Paige glanced over her shoulder as she deposited
Stanley behind the same boulder she had used as a shield.
Kate’s bracelet glowed crimson and released a red bolt of crackling power, which spread into an enveloping web of pure magical energy. The fiery mesh encased Ce’kahn, flashed, and then dimmed to nothing as the sorceress absorbed her power.
“Stay here until I get back, Mr. Addison,” Paige said. “No matter what happens, keep your head down, okay?”
Stanley nodded, then frowned. “What if I wake up?”
“Then you’ll be safe and sound.” Paige gave him another reassuring smile before she turned away.
Thunder boomed, and Paige’s heart pounded heavily against her ribs. The elemental power of the Dor’chacht sorceress, Ce’kahn, was strikingly similar to the power she had possessed in the past as the evil Enchantress. If Leo was right, she would have those abilities again, just not yet.
Which is way too bad, Paige thought. A well-placed earthquake would solve their current problem in a hurry. Instead she’d have to reply on one-quarter orb power and her wits to defeat the enemy.
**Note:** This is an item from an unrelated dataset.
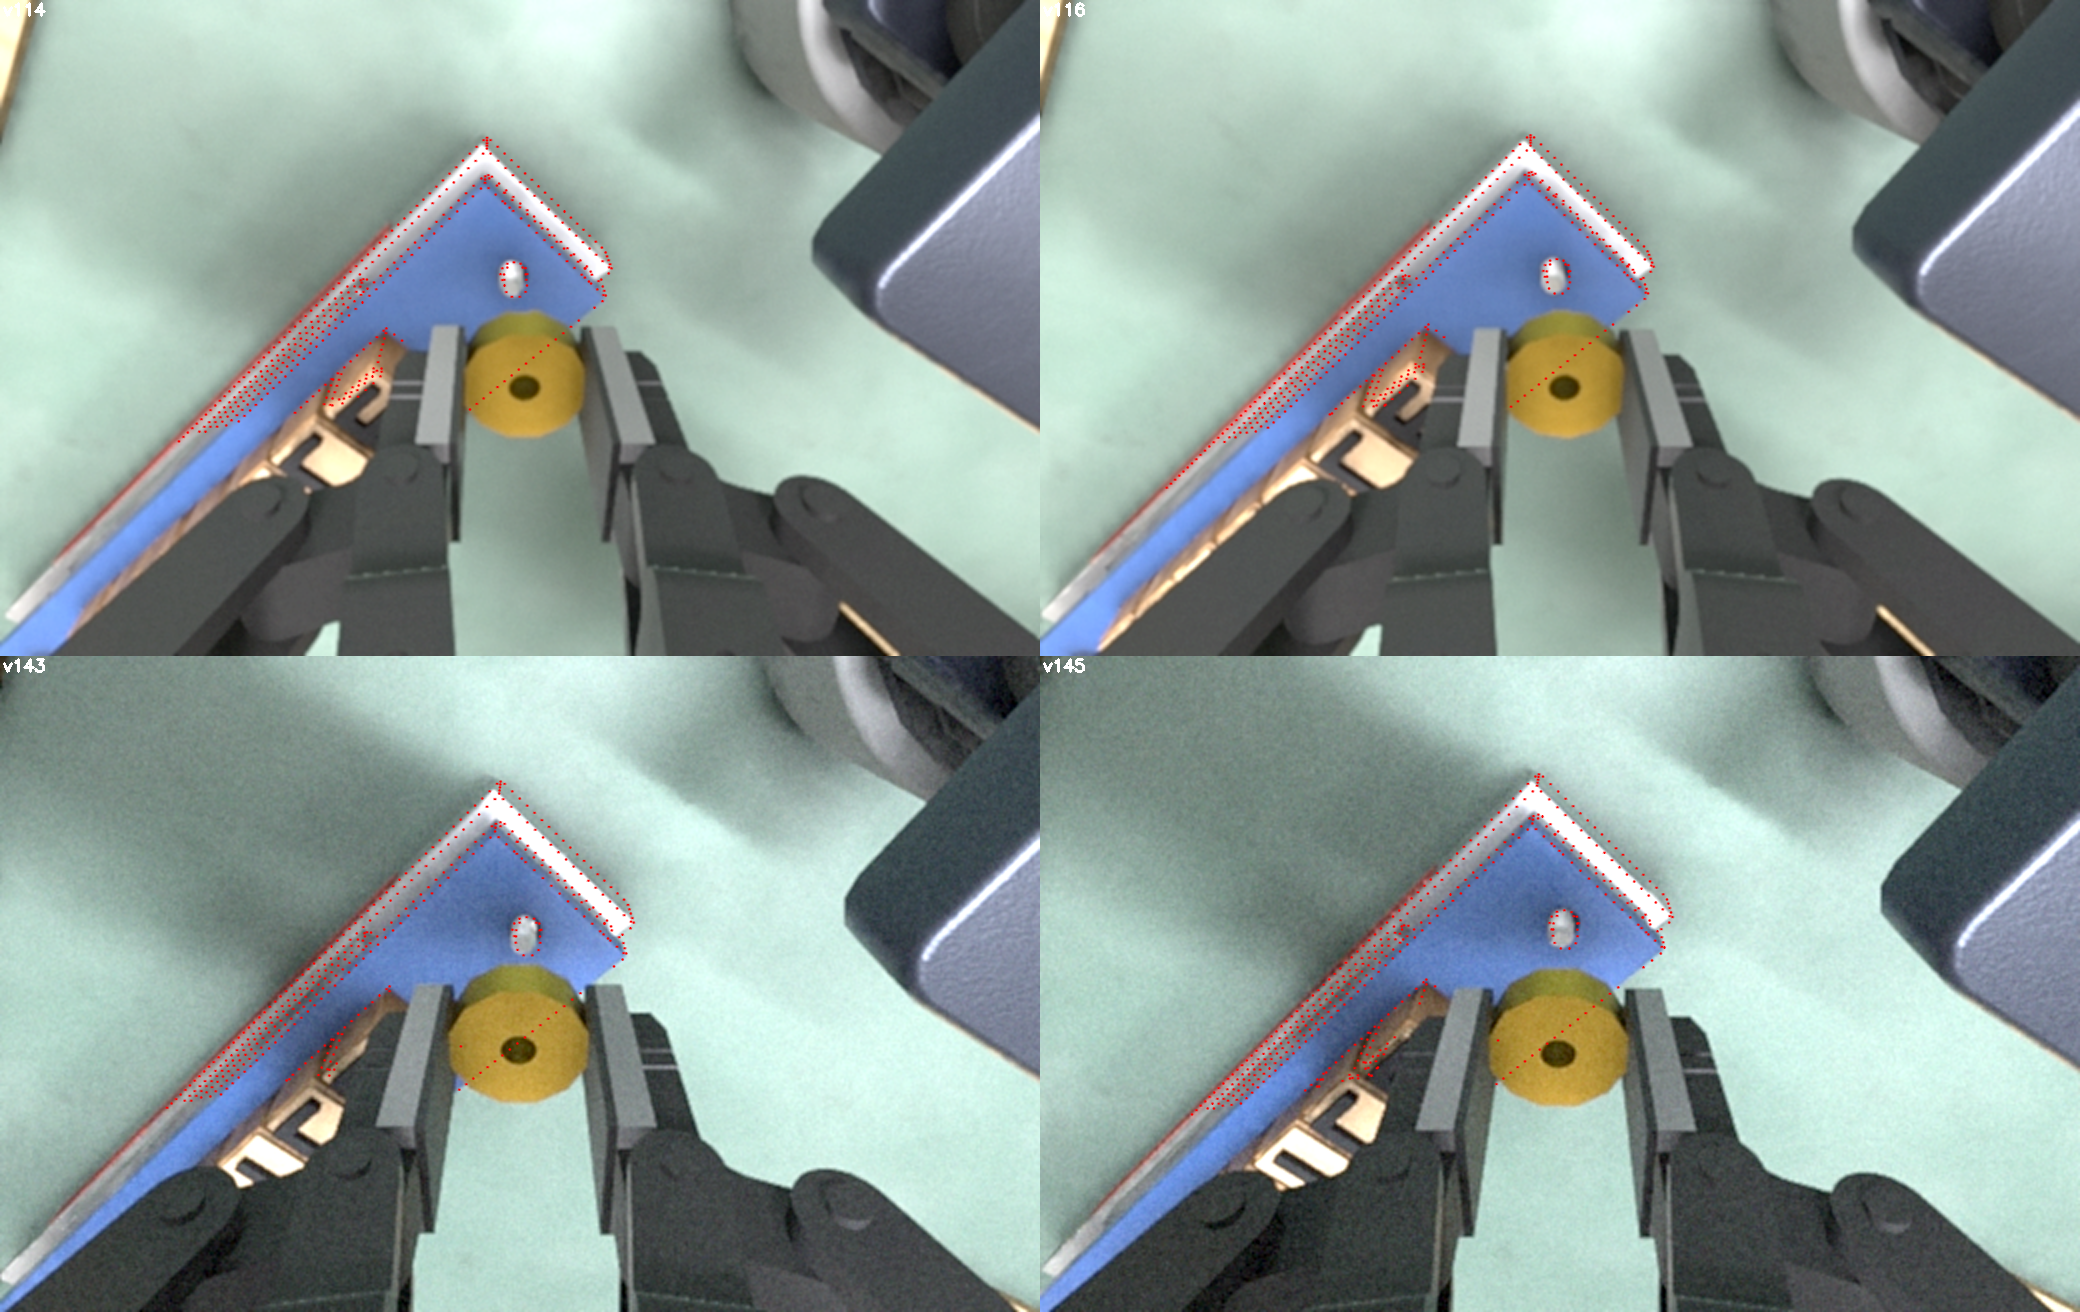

“Guh-sheen toh dak!” Karen repeated the phrase Kate had used to reverse the spell holding the Dor’chacht’s powers in their artifacts. She dropped her shield and raised her flute to her mouth, but she did not play. She inhaled the crackling bursts of crimson magic, taking back the power she had relinquished long ago.
Standing on the floor of a bewitched valley with three savage practitioners of the ancient black arts, Paige could no longer think of Kevin, Kate, and Karen by their twenty-first-century names. As each one’s power was restored, they became Tov’reh, Ce’kahn, and Sh’tara.
Ce’kahn moved her finger in a zigzag pattern, whipping up a spastic wind to plague the three Charmed witches.
“Now what?” Piper used both hands to keep her windblown hair off her face. A purple bruise blossomed on the arm she had hurt when she had fallen out of the transport tunnel.
Phoebe shrugged. “Darned if I know.”
“If we don’t do something quick,” Piper went on, “it’ll be too late to do anything.”
“There’s something we’re missing,” Paige shouted back as Tov’reh raised his staff. “It’s right on the tip of my mind, but I just can’t seem to grasp it.”